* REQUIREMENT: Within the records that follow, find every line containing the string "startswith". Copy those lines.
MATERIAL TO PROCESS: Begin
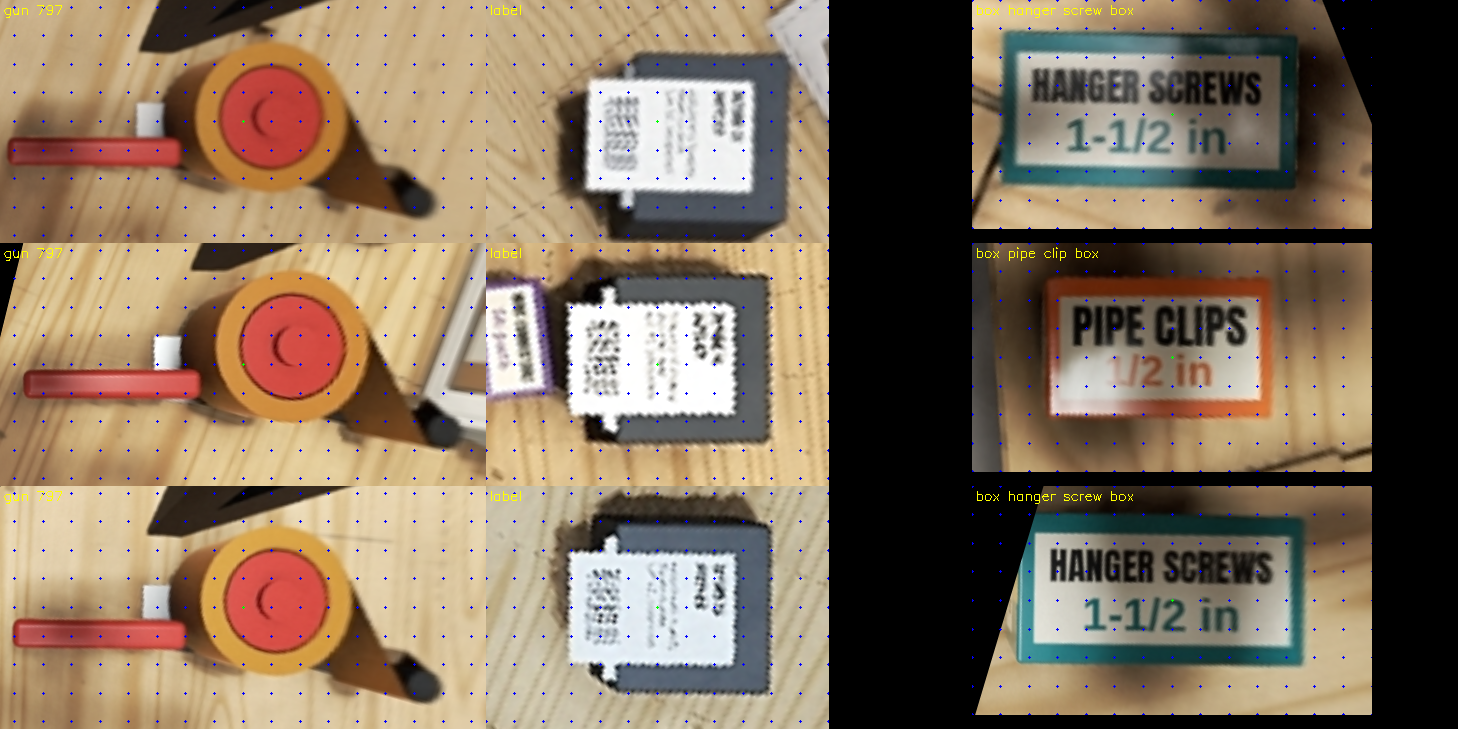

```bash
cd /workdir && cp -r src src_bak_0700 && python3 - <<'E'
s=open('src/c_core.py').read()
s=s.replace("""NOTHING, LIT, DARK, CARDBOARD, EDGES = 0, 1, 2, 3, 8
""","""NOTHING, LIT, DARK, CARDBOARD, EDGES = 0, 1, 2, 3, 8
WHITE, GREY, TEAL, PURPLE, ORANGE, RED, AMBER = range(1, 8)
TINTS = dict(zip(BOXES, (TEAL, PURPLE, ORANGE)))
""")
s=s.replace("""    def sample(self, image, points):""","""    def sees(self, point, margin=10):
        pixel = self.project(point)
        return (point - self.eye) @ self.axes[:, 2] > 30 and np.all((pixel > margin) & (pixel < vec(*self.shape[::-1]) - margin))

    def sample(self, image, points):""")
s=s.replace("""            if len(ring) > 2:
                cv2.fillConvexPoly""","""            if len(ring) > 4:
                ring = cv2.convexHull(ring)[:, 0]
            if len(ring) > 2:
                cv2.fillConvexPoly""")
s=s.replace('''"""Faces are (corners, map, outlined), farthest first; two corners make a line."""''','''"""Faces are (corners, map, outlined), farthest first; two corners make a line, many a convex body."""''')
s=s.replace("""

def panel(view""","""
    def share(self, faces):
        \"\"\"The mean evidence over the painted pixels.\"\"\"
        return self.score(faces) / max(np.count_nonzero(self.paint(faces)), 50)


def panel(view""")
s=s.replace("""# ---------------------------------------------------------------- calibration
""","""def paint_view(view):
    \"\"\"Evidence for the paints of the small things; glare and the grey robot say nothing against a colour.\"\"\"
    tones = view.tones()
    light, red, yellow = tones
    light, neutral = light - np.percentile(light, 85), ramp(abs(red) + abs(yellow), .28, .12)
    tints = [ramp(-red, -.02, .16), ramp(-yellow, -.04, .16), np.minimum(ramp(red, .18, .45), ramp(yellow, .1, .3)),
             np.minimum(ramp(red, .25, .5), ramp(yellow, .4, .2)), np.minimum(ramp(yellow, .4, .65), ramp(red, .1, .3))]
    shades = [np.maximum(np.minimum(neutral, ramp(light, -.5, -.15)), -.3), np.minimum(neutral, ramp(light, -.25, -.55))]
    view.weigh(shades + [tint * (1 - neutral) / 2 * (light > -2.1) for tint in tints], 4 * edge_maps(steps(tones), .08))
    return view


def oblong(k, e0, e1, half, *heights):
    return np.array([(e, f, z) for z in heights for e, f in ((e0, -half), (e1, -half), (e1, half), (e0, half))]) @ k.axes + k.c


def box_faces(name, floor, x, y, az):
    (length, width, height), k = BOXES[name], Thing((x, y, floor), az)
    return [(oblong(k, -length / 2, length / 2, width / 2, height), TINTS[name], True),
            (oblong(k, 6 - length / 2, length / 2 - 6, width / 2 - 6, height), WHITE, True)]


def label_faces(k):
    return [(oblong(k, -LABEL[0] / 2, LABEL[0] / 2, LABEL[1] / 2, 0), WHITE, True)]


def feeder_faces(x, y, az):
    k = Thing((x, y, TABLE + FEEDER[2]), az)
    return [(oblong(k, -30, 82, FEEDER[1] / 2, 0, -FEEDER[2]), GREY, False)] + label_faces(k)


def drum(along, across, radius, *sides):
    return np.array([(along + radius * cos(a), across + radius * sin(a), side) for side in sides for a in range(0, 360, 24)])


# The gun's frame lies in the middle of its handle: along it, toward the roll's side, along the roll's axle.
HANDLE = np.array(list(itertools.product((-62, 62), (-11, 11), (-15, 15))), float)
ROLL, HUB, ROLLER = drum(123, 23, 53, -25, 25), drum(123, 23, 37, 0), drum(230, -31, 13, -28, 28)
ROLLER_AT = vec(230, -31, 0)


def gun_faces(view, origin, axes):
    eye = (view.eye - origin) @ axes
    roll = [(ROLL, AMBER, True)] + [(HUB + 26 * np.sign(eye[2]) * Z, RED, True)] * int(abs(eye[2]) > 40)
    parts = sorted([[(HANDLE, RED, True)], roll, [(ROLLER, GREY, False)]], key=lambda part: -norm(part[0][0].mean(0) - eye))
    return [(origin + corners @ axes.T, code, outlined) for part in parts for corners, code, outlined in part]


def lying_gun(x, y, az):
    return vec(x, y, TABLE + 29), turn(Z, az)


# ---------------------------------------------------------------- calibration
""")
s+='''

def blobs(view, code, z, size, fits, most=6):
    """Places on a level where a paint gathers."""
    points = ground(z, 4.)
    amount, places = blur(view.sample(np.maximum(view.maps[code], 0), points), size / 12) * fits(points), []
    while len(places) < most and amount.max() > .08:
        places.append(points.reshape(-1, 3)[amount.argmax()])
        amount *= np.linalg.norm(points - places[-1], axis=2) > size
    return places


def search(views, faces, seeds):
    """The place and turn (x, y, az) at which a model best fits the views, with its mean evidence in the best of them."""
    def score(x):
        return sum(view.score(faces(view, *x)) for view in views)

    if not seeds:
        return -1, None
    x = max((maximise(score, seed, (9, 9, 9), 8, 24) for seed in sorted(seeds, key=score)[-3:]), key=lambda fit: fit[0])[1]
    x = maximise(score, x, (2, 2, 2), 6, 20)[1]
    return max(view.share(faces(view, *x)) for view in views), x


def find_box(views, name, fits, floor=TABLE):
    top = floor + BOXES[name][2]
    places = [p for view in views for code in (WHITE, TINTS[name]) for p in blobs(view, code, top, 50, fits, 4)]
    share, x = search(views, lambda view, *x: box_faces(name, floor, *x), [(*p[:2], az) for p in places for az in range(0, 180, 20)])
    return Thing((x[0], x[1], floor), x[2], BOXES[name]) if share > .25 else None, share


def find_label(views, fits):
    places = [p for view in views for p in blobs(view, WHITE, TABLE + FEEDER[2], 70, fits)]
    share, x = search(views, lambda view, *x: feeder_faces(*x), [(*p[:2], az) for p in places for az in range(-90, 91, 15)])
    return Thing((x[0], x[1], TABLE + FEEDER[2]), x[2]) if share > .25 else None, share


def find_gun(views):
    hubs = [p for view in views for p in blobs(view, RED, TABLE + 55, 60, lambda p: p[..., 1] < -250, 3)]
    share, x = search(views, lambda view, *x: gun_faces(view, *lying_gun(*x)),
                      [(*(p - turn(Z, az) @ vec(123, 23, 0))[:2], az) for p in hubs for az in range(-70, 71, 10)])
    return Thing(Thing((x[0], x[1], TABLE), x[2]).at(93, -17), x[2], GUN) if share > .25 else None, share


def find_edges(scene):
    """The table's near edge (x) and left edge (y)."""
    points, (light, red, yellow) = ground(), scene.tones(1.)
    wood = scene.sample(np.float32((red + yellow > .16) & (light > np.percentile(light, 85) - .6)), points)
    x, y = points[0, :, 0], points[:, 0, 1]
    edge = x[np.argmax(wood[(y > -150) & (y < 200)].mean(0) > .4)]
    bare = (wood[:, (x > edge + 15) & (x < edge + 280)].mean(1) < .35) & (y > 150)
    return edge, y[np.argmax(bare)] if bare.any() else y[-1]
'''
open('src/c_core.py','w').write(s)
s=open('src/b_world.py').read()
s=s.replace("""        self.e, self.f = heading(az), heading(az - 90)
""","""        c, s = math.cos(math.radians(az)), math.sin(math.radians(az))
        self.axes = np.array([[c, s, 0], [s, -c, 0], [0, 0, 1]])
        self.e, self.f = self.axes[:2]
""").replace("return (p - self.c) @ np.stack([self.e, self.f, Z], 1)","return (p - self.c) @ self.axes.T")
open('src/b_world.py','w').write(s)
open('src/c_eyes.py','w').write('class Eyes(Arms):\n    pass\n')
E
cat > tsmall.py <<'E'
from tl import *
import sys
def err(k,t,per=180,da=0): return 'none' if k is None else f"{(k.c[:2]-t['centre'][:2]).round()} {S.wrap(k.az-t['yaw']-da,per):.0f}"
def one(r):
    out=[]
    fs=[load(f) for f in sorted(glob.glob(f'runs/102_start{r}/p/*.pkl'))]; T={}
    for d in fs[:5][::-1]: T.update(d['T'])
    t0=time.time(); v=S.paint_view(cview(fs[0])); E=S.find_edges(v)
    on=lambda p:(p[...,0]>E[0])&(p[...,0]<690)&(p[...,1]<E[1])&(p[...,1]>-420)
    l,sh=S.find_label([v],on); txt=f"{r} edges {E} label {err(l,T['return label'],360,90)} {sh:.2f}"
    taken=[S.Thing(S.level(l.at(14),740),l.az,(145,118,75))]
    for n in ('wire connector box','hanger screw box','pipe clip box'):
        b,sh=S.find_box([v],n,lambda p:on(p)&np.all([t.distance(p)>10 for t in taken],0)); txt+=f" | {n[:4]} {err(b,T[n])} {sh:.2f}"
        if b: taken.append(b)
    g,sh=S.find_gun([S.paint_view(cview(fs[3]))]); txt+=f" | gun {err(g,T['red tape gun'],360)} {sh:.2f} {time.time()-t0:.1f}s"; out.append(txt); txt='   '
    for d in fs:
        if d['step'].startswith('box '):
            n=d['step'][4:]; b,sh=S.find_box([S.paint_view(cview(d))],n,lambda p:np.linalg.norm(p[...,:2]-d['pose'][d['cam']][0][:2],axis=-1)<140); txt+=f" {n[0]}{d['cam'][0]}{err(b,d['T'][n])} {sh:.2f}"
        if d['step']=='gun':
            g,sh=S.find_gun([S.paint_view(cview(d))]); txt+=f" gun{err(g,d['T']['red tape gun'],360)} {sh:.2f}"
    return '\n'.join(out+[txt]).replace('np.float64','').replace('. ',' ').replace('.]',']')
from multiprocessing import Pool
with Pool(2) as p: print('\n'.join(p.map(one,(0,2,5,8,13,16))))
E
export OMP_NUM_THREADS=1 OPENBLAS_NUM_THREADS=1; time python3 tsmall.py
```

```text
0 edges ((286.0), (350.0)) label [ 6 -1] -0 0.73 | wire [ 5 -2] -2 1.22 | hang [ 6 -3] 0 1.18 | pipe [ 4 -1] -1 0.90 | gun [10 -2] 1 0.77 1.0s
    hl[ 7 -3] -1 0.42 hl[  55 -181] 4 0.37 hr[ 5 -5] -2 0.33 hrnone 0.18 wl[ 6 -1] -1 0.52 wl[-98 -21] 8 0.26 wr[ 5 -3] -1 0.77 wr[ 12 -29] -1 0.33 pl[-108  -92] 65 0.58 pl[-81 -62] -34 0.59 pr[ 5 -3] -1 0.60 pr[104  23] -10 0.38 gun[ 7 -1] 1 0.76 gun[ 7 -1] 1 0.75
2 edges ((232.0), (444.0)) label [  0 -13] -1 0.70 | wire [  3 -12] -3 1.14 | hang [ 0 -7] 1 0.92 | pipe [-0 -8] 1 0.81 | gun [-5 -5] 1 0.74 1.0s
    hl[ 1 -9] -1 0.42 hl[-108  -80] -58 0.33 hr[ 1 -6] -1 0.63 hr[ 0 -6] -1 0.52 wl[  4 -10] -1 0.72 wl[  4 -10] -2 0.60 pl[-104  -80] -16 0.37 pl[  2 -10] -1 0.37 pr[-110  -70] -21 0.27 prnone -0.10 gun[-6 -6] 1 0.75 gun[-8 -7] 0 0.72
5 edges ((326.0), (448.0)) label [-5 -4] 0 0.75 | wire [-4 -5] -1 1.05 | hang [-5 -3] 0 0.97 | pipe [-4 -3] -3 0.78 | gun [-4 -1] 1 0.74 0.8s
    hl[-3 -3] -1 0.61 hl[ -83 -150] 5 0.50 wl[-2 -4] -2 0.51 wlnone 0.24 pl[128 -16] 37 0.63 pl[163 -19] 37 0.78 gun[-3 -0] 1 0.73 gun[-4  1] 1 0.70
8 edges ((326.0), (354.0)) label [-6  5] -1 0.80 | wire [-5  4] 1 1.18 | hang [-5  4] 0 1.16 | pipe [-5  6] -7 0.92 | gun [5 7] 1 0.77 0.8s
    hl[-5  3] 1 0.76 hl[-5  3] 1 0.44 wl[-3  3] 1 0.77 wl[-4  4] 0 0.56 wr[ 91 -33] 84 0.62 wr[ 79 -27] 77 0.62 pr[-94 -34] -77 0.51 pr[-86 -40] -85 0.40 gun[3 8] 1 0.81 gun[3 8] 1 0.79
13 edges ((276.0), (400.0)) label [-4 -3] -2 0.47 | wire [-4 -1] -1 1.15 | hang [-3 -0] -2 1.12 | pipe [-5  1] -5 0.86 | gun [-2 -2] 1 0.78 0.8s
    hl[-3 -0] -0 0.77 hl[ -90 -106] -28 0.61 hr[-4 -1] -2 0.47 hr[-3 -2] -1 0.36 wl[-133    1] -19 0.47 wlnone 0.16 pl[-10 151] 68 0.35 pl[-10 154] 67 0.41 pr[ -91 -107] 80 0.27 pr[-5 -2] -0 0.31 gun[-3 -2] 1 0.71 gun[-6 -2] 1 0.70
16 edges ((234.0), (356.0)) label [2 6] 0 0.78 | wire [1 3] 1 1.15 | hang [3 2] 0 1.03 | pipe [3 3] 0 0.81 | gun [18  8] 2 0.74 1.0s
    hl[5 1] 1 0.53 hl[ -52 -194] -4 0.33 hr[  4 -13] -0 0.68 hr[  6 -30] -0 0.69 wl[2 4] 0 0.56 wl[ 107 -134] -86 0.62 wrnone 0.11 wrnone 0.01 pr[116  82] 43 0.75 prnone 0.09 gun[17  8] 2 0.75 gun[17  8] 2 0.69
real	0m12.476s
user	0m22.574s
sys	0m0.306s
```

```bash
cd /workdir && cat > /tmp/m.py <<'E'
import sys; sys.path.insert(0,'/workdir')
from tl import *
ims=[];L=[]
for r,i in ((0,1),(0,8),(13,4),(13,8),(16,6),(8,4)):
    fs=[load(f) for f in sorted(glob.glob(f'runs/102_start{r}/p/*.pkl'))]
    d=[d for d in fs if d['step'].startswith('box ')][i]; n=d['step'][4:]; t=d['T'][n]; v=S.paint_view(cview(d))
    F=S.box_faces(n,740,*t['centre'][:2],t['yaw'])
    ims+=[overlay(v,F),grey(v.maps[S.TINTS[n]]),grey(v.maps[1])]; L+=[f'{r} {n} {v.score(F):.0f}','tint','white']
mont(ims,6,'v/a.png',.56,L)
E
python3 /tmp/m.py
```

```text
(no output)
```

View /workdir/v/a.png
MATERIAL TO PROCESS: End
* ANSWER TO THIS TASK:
        if d['step'].startswith('box '):
    d=[d for d in fs if d['step'].startswith('box ')][i]; n=d['step'][4:]; t=d['T'][n]; v=S.paint_view(cview(d))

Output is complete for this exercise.